We may be on the cusp of seeing some significant changes to the way plan sponsors pay for pharmacy services, and some of the innovation here may finally put an end to a dated pharmacy compensation model that makes little sense today. Pharmacies are still being paid for distributing products, not for rendering higher-value medication management services. That made sense 40 years ago when pharmacists were not allowed to counsel patients on prescription drugs and medication management services weren’t even born. Today, though, the model is broken. The more prescriptions pharmacies dispense, the more dispensing fees they can collect. The more markup that can be added to the actual acquisition cost of a drug, the more revenue for the pharmacy distributing that product. Yet we are in an era where pharmacy is clamouring for an expanded scope of practice across the country and is looking to focus on cognitive services—not just filling prescriptions.
One of our clients in Western Canada, along with its benefits consultant partner, has initiated discussions with various pharmacy chains exploring potential opportunities for deeper relationships and more of a tangible impact on member health. One of the pharmacy chains proposed something very innovative: it asked that the plan sponsor and its benefits consultant consider the total annual drug cost for patients treating a given condition to assess what this group could do for the plan sponsor. This group’s suggestion is that plan sponsors need to look beyond fee structures and markups, and consider what they are paying per member per year to treat an existing chronic condition. Its premise? Through optimal medication management, member education, surveillance of member adherence and other associated offerings, the investment a plan sponsor makes in the services offered by this pharmacy group will result in lower costs overall.
It’s a very original idea. The only concern the pharmacy should have in pursuing such a focus is that plan sponsors can actually measure whether the rubber is hitting the road and whether what you are suggesting is actually happening. If you want to talk innovation, you better be able to deliver, because carriers, plan sponsors and their advisors can measure every last detail, and they have more robust data available to them than you do as a service provider. All that being said, it’s wonderful to hear that kind of forward-thinking discussion taking place. It’s a shame this is being discussed in 2013 and not 1993 or 2003, but better late than never.

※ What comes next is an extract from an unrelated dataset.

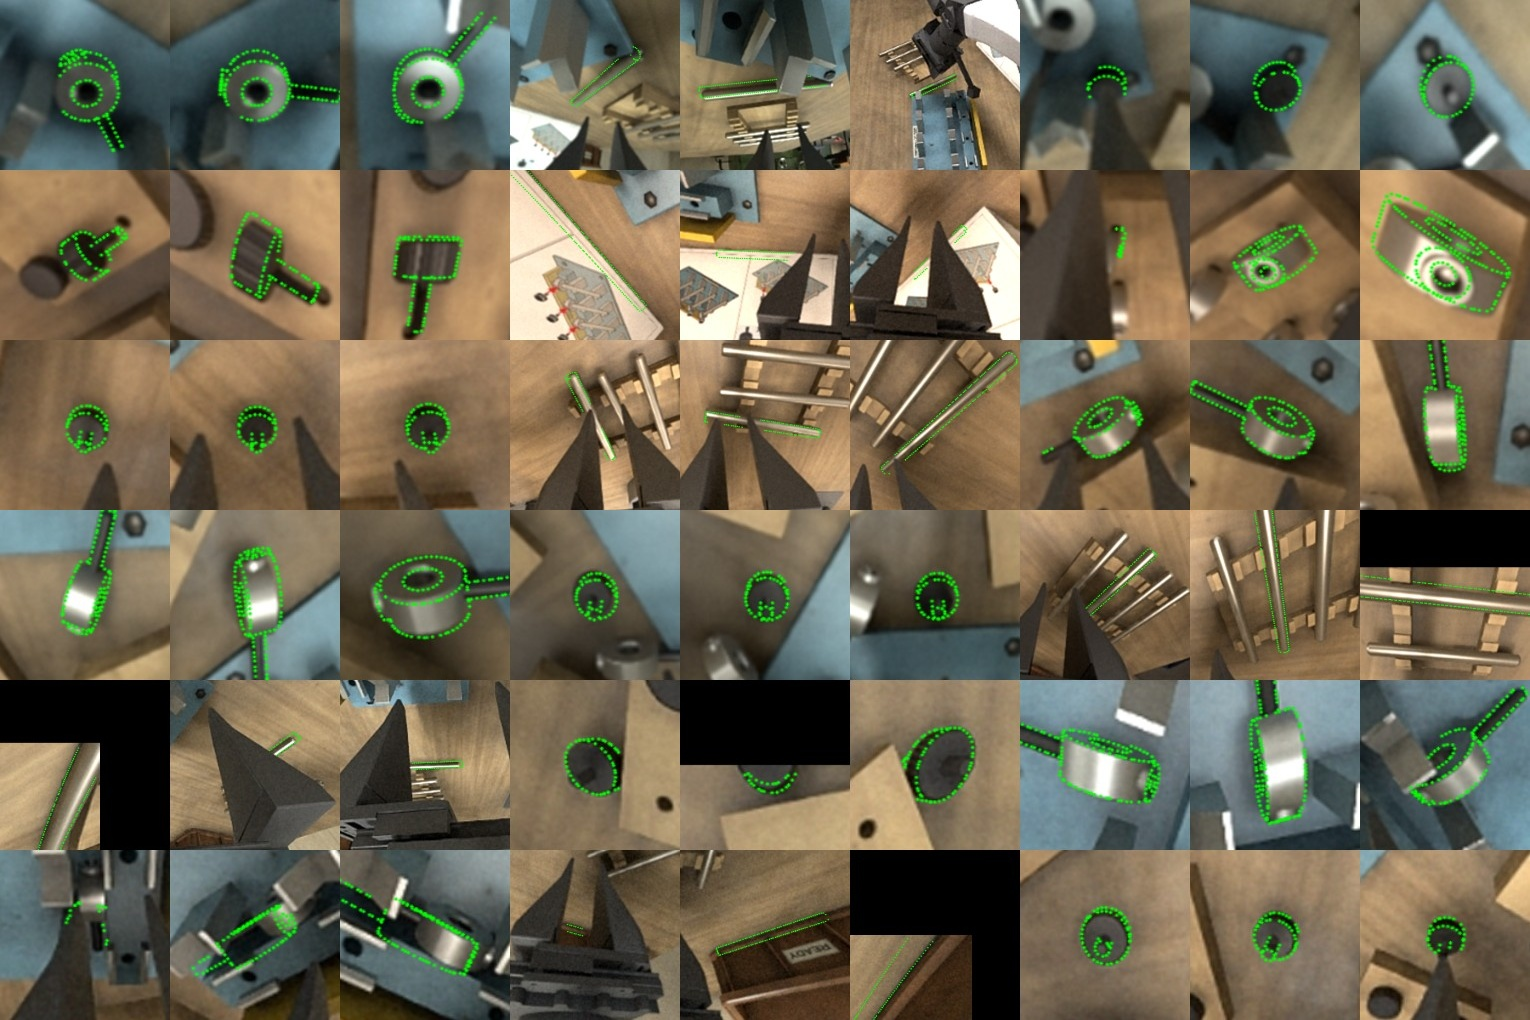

So the new metric that carriers, plan sponsors and/or plan advisors may wish to measure is total cost to treat (TCT), and compare that between pharmacy providers when discussing preferred provider relationships. Here is how that can be done with blinded, transactional-level claims data:
- look at data from the previous 24 to 36 months to establish baseline measures and to set targets/incentives that responsibly and appropriately align the plan sponsor, member and pharmacy provider;
- look at drug claiming patterns by disease state and include all associated or secondary claims costs related to the focal disease state;
- measure optimal therapy metrics and medication adherence metrics;
- integrate short-term disability and/or long-term disability data (using a common encryption key and common classification tool) to assess the impact on disability experience relative to baseline measures and calculate direct savings;
- where available (and this is rare), integrate meaningful absence data to assess the impact on the absence experience relative to baseline measures and calculate direct savings;
- measure impact on co-morbid chronic conditions and calculate direct savings; and
- for all of the above, consolidate and compare the TCT between pharmacy services providers to determine the return on investment achieved through the provision of pharmacy services that look at the bigger picture.
Talk is cheap. The great news: the data is there to measure the impact, develop innovative partnership parameters and, with any luck, change the model by which pharmacy is reimbursed to usher in an era of win-win-win compensation structures that properly align everyone and add measurable (and meaningful) value.